Five years later, S.M. Wheeler returned with his wife Georgette Wheeler to try and do a more in depth excavation and analysis of Hidden Cave. Together, they were known for their photography and field note-taking ability. That summer they collected over 1500 different artifacts related to the Basket Makers II and III cultures. The discovery of a horse bone indicated that the cave might have been open during the Pleistocene. The Wheelers still had a difficult time excavating due to the dust. At the end of the summer, they put up an iron gate to prevent vandalism, allow people to see what they had discovered, and to allow future archeologists to explore.

The most recent excavations took place in 1979 by David Hurst Thomas. He first got there in 1967, but the dust prevented major excavation. In 1978, Thomas had wooden walkways and ramps built so people could walk around without stirring up the dust. During the summer of 1979, Thomas spent the time reanalyzing the artifacts that were never published by S.M. Wheeler’s excavations. During this time, he was able to come to the conclusion that Hidden Cave was used solely for storage year round. He also discovered close to two-dozen prehistoric storage pits. There was a series of stratigraphic layers that also helped to identify the climate the past 10,000 years. There was proof of high and low levels of Lake Lahontan, wet and dry climates, volcanic activity, and human inhabitant usage in the cave.

== The discoveries ==
Five burials were discovered in the cave. These burials show evidence for deliberate placement. The main artifact category discovered were food remains including the pinon nuts mixed with cattail pollen. Pinon nuts are harvested in the fall whereas cattail pollen was available only in mid-summer. Bulrush seeds were also found, whose fruits are harvested six weeks after cattail pollen around the same time as the Pinon nut. Pinon nuts and bulrush are also not harvested in the same region. The combination of these three artifacts found together show that they must have been stored in the cave given their different season of occurrence.

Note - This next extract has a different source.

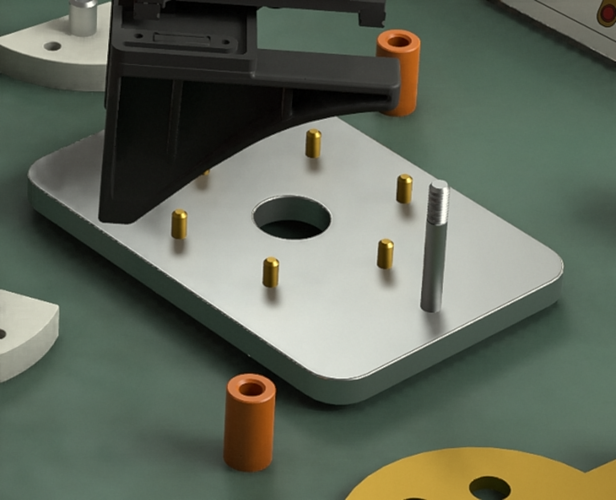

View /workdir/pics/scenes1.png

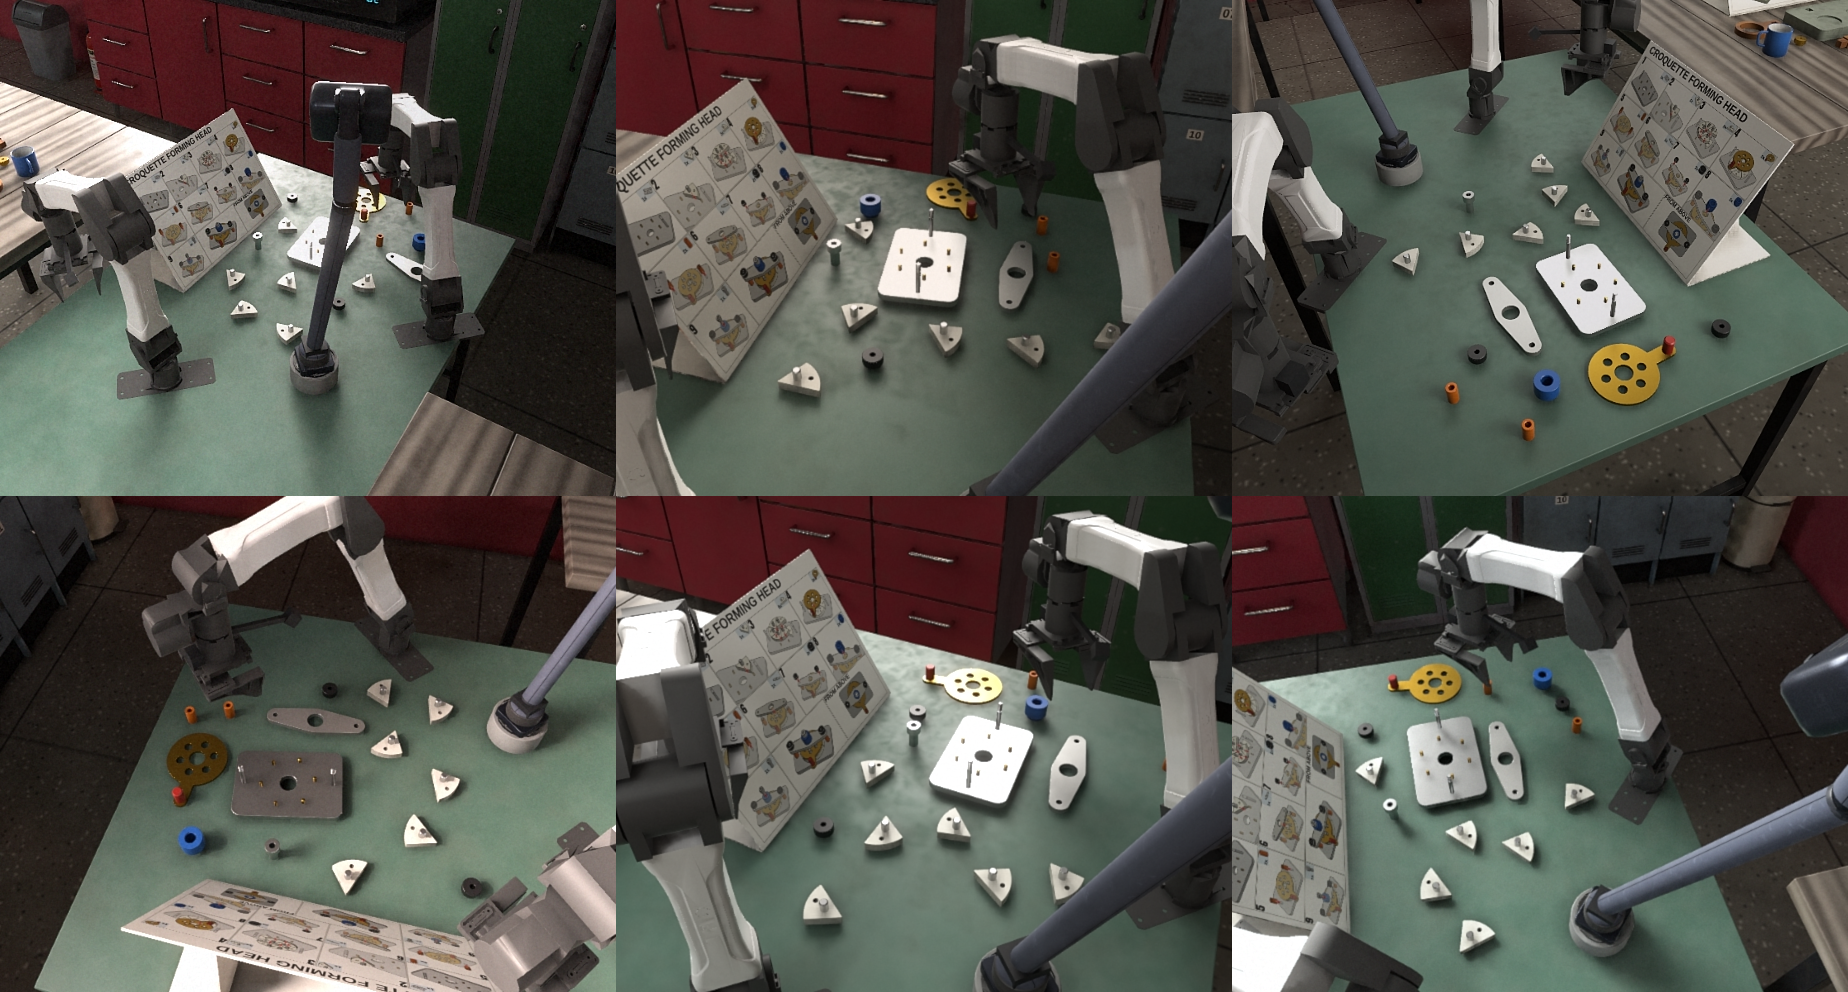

Along with just the vegetal artifacts, bone, shell, and wooden artifacts found most still fully intact, which implies they were left there for a reason, possibly for later use. There was an assortment of bone artifacts: flakes, perforated, and pendants as well as was 49 sharpened projectile points made from antler and animal bones. The pendants consisted of shaped bone. There were 143 shell artifacts consisting of clam and olivella shells. The shells were mainly used as beads. Wooden tools were very common. There was an assortment of 63 wooden weapon parts such as fore shafts, atlatls, and other weaponry pieces. Some wooden tools were located near hearths of which were eight discovered in the excavation.

=== Human latrine ===
A human latrine was discovered in the cave 1951 that contained coprolites. Their contents help prove that people during this time ate both pinon nuts and bulrush fruits at the same time even though they were not located near each other. The contents were used to infer the possibility that a 'second harvest' strategy was employed as a way to obtain undigested seeds from feces. This is a survival strategy used in times where little food resources were available.

== Today ==
Today, the Grimes Point area is a destination for hikers and wildlife enthusiasts, and is known for its accessible petroglyphs. The cave is 150 ft deep and about 200 ft wide. Guided expeditions to the Hidden Cave site are sponsored by The Churchill County Museum and the Bureau of Land Management. A larger entrance has been created by engineers from the Bureau of Land Management so that visitors no longer have to crawl into the cave.